La seule chaîne qu'on entrevoit, c'est la chaîne de montage ou la chenille d'un tank lorsque les danseurs se mettent à rouler de cour à jardin – des enfants sans joie ni colline à dévaler, des clandestins qui tentent de passer sans se faire prendre (Aurélien Houette n'a pas de chance ; il se fait tuer à chaque fois). Je pourrais regarder Lucie Fenwick1 rouler pendant des heures, son corps chewing-gum comme désossé, la hanche saillante qui entraîne le buste et le bras qui ne quitte le sol qu'in extremis (quand les autres danseurs finissent, dans la vitesse, hauts les mains). J'adore Lucie Fenwick, j'adore sa façon de bouger, son aplomb et sa nonchalance – oxymore aussi insolent qu'excitant. Même si tous les danseurs se donnent à fond, je ne peux pas empêcher mon regard de sauter d'elle à Aurélien Houette et de celui-ci à celle-là.

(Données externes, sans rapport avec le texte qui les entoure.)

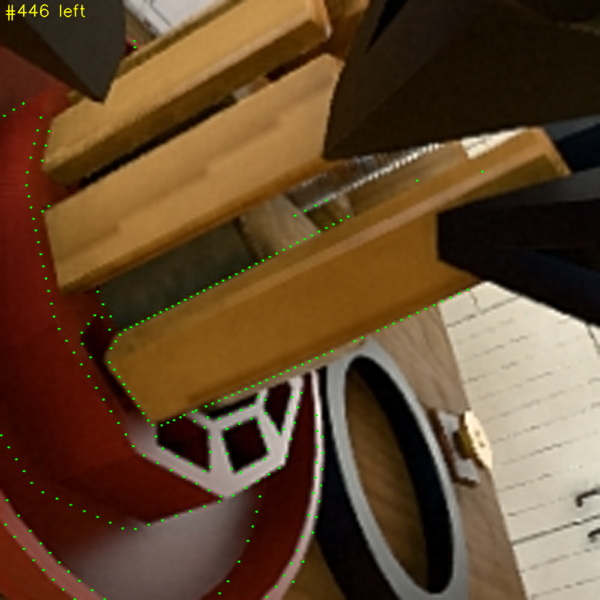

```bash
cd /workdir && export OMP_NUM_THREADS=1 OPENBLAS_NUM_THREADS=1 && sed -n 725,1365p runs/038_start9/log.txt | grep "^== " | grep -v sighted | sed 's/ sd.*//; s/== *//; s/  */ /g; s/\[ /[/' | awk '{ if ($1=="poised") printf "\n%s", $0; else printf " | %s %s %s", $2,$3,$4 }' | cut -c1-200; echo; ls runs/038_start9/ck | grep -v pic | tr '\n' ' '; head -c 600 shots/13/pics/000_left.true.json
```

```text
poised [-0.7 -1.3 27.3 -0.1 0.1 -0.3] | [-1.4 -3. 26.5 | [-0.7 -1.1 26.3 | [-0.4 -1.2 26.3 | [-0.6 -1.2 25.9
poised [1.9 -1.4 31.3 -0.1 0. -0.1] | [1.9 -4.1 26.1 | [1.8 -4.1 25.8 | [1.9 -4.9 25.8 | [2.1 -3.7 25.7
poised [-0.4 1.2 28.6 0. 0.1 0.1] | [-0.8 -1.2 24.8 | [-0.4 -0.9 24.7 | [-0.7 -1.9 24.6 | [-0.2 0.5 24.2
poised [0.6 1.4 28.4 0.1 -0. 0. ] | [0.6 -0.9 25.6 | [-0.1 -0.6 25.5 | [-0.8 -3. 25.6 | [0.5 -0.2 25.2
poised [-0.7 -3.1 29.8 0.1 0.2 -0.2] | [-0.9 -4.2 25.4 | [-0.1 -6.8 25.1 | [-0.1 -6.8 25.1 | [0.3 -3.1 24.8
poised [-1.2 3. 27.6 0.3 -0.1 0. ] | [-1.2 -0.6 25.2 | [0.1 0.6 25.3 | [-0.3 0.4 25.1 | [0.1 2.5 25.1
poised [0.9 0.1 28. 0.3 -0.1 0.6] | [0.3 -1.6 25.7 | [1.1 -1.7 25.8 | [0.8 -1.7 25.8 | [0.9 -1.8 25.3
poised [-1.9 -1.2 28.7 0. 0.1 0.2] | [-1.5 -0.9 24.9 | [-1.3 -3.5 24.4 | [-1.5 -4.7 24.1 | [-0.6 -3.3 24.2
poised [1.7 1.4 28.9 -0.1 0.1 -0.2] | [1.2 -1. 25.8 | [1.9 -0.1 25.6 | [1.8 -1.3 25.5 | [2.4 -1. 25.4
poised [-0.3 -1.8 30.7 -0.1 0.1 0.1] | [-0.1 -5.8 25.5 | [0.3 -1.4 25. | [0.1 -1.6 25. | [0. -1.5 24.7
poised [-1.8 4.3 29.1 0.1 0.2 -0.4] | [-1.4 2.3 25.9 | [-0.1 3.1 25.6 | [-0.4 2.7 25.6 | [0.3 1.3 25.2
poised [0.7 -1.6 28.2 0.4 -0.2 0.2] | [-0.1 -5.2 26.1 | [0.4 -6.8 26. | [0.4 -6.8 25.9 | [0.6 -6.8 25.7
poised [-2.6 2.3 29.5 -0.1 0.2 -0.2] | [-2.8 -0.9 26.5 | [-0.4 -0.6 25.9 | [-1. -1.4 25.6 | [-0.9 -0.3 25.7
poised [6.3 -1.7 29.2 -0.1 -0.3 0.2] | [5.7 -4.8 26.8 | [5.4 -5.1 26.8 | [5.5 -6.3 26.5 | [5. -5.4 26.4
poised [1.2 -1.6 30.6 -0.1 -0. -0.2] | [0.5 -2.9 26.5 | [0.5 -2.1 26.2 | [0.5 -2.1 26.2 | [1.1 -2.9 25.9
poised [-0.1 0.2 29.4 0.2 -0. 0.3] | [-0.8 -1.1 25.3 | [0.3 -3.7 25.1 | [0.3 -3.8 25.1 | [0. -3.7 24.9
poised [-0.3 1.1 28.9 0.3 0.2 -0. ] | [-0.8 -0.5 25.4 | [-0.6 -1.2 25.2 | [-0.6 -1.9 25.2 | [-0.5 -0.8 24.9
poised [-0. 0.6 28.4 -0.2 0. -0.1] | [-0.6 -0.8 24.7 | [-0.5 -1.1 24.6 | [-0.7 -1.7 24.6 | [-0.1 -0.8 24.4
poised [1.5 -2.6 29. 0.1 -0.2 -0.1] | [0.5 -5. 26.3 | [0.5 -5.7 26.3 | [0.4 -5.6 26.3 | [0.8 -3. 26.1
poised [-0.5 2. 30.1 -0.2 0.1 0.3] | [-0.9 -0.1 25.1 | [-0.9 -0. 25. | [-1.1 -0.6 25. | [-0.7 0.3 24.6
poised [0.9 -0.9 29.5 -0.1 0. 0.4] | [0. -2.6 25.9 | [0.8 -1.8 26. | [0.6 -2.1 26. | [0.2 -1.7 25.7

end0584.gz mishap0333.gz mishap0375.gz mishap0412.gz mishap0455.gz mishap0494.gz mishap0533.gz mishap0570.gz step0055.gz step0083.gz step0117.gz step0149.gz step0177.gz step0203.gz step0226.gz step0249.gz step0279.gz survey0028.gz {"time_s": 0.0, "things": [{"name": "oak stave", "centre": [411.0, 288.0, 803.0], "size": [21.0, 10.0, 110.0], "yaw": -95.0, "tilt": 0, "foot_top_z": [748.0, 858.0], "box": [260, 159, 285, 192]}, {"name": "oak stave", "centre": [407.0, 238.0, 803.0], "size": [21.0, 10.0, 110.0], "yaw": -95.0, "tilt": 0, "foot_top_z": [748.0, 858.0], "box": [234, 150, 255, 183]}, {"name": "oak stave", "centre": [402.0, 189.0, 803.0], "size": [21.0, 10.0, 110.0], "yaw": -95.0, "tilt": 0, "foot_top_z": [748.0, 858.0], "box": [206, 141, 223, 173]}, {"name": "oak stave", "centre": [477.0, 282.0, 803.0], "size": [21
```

Je ne saurais dire s'ils me font entrer dans l’œuvre ou s'ils me divertissent de sa mécanique implacable comme une administration totalitaire. Car c'est ça, au final, qui constitue la force et la faiblesse de la pièce, j'en prends conscience lorsque… a disparu… une danseuse, dos aux bandelettes, s'est brutalement fait enlever, tirée par des mains que l'on n'a même pas eu le temps de voir, les membres projetés comme un mannequin dans l'explosion d'un crash test. Un pantin disloqué. Je suis soufflée par la violence, sous le coup : de la surprise ! Voilà ce qui manque, peut-être à dessein, ce dont nous prive l'aléatoire totalitaire. De la surprise, de l'imprévu. D'où que j'ai finalement du mal à voir et le danger et la beauté, l'un et l'autre intellectuellement synthétisés, loin des tripes que j'aurais volontiers engagées.

Pas d'imposture artistique à avaler, pas d'émotion à digérer : je me suis mis la pièce sous la dent, mais Les applaudissements ne se mangent pas effectivement ne se mange pas. Un coup à avoir la dent dure quand c'est la pièce qui l'était – surtout avec cette bande-son trop forte, que je n'ai pu endurer qu'en me bouchant les oreilles. Je comprends que l'on veuille déranger le spectateur, mais il y a une différence entre l'inconfort et la douleur…


1
Je crois que c'est elle (en robe rouge). Une encore plus grande perche m'a mis le doute.